Dr. Schreck says she found that BRAF-altered gliomas in adults and children had different features. There were more Class I BRAF^v600E alterations in adults, and more BRAF fusions in childhood glioma (fusion occurs when part of a BRAF gene wrongly attaches or "fuses" to a different gene, allowing it to cause cancer). BRAF^v600E alterations were associated with improved overall survival in adults with glioma, but for the most aggressive type of glioma—glioblastoma—that improvement disappeared, and increased age was associated with worse survival in these patients.

The researchers also found that BRAF^v600E conferred sensitivity to targeted therapy in adult patients. They knew that glioma with BRAF^v600E alterations could be sensitive to treatment with BRAF and MEK inhibitors. This study showed patients who received these treatments lived longer than those with the same BRAF alteration and tumor grade who did not. They also demonstrated that there were other BRAF alterations in patients with glioma that might be targetable using MEK inhibitors or dimerization-disrupting BRAF inhibitors. They hope this study will motivate researchers to include glioma with these mutations in clinical trials evaluating new BRAF-inhibiting drugs.

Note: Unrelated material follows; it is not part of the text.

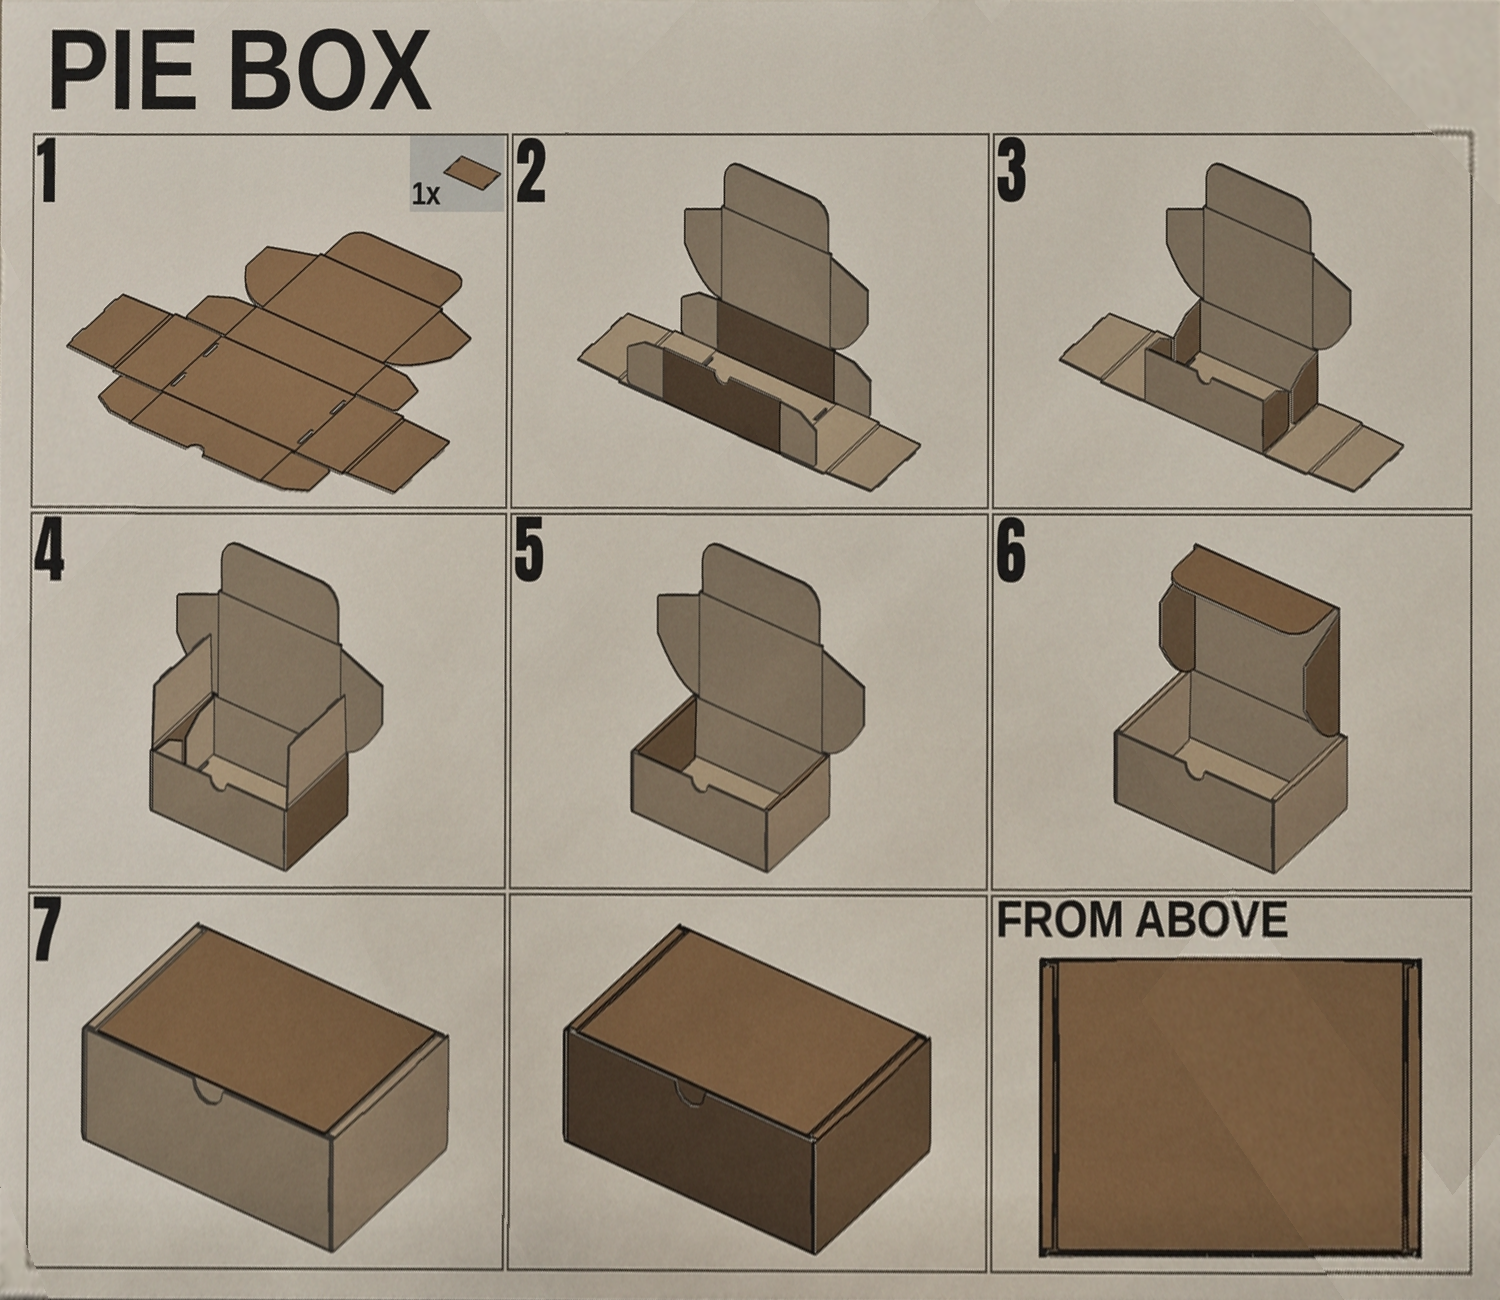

Targeted therapies halted the growth or shrank the glioma in six out of 13 adult patients treated with them; six patients had pleomorphic xanthoastrocytoma, four had glioblastoma multiforme, two had pilocytic astrocytoma and one had another type of astrocytoma. The average (median) time before the cancer progressed was five months and the overall survival time was nearly 14 years. It was four and a half years in patients with glioblastoma.

Dr. Schreck concludes that she and her colleagues have found a wide range of genetic alterations in this large group of patients with BRAF-driving gliomas. She says the findings suggest that there are distinct biological characteristics that may influence clinical outcomes and these need to be studied further to understand their impact.

Professor Ruth Plummer, from Newcastle University, UK, is chair of the 34th EORTC-NCI-AACR Symposium and was not involved with the research. She said, "These results show how gliomas can behave differently in adults and children, potentially including how they respond to targeted therapies. The study advances what we know about gliomas in adults and this knowledge will enable us to better match treatments to the cancer, depending on the specific variations in the BRAF gene. It will also enable us to develop new and better therapies to target different genetic variations. Glioma can be a difficult disease to treat successfully and we urgently need to find new drugs that help us to improve outcomes for these patients."